Des ripailles, des cochonnailles, puis de la vomissure sur le pavé de la cour des bâtisses en pisé. Des bacchanales pendant lesquelles un grand flandrin, complètement nu dans un tonneau de raisin, hurlait à tue-tête : il y a des globules rouges, il y a des globules blancs, peut-être qu’il y a des globules rosés.
Je n’ai jamais su si je devais m’enivrer du breuvage divin ou le prendre pour le vitriole du diable.

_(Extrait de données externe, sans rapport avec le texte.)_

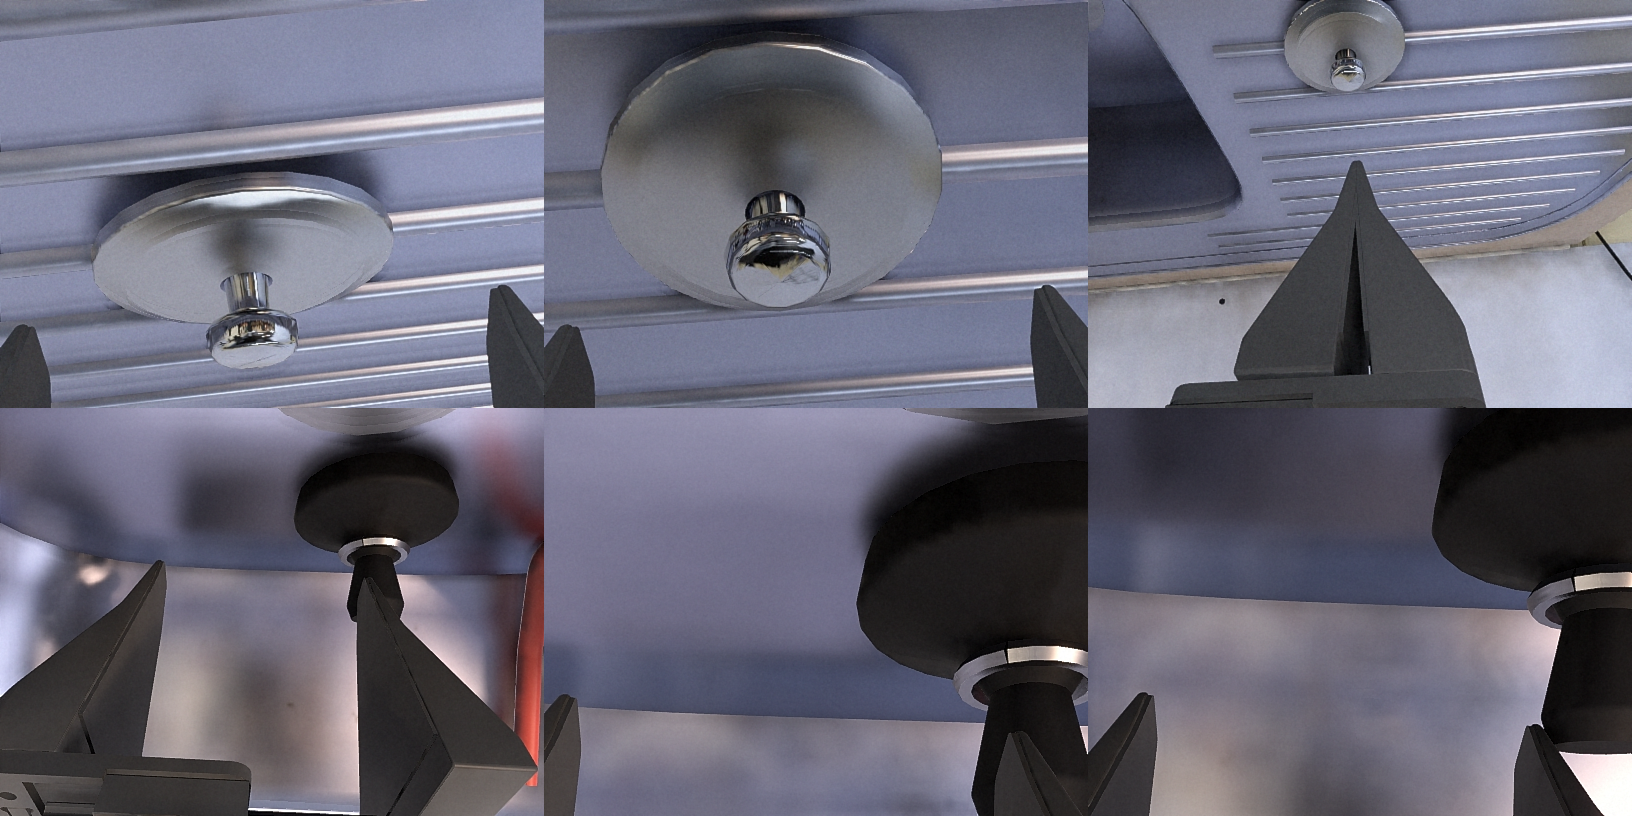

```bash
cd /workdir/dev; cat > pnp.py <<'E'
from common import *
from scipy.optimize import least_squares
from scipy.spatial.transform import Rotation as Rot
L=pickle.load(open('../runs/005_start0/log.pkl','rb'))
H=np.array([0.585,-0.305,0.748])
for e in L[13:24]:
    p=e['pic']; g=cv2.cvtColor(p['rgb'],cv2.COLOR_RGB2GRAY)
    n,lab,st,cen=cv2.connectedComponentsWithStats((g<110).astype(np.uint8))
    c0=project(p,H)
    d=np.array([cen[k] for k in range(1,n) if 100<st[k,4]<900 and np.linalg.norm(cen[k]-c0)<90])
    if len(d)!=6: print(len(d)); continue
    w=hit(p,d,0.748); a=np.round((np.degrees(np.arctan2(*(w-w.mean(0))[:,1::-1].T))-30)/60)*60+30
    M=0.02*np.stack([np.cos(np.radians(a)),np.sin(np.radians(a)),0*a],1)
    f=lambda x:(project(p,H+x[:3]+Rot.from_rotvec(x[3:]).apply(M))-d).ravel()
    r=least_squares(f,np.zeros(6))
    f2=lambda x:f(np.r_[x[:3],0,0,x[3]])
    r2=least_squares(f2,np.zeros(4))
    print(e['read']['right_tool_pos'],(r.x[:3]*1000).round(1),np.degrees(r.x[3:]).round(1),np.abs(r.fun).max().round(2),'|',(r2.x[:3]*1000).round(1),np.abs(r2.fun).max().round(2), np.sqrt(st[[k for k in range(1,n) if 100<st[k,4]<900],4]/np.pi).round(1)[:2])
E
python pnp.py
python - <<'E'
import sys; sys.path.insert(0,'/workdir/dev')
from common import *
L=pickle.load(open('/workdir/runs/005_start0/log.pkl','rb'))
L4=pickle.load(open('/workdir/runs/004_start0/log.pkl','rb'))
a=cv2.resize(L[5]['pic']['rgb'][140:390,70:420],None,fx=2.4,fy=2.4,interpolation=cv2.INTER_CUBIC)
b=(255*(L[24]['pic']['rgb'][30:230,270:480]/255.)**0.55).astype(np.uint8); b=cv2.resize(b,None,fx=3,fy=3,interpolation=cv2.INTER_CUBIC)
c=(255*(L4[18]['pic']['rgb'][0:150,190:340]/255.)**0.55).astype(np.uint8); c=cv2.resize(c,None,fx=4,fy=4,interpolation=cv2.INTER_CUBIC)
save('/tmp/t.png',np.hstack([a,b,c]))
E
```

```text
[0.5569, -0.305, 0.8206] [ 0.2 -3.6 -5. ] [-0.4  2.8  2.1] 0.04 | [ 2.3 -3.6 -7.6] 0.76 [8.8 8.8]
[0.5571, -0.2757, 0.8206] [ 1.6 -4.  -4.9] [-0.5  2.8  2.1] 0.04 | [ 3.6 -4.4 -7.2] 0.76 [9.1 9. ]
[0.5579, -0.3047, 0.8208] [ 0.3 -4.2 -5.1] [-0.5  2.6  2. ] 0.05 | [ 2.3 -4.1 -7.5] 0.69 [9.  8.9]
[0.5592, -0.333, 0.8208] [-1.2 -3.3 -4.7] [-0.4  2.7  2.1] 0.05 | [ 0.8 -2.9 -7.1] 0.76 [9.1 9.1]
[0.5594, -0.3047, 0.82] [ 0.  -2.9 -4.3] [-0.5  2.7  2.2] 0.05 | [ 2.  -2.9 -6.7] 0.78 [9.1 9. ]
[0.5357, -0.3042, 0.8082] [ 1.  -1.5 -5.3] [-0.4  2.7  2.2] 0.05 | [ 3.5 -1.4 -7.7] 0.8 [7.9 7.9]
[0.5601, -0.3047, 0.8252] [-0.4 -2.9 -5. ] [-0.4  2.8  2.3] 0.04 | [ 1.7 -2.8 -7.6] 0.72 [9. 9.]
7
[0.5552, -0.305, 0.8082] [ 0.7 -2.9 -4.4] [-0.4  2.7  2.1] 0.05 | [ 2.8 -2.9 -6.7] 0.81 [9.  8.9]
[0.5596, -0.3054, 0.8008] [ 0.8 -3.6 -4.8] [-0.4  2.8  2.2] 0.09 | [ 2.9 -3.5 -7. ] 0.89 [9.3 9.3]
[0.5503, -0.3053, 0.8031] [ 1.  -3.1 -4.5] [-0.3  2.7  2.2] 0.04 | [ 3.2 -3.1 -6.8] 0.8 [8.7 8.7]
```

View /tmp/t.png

Mon grand-père paternel était médecin du chemin de fer. Il amputait les cheminots imprudents ou ceux que les cadences infernales rendaient ivres ou fous. Ou ceux qui se laissaient broyer le bras sous un train ou dans une meule pour ne pas retourner sur le front dans les Ardennes. Un médecin de ville, officier dans les tranchées de 14-18, pouvait à cette époque pratiquer la chirurgie d’urgence.
Ma grand-mère paternelle d’origine suisse communiait sous les deux espèces le dimanche au temple de Villefranche.
Je n’ai jamais su si je devais boire du vin et des liqueurs ou nourrir à leur endroit une véritable horreur.
Dans ce pays de vignobles, où les gens sont chaleureux et bons vivants, dont le sang rouge irrigue les veines de la Ville de Lyon comme la Saône ou le Rhône, la cirrhose et le délirium tremens occupaient mon grand-père paternel à plein temps.
L’un de mes grands-pères était plutôt de gauche (un Rouge), l’autre de droite (un Blanc). Je sais que pendant la Résistance, ils s’accordèrent pour lutter contre la peste brune. Ils auraient pu dire non sans humour qu’à la’assemblée européenne quand les Verts voient rouges ils votent Blanc.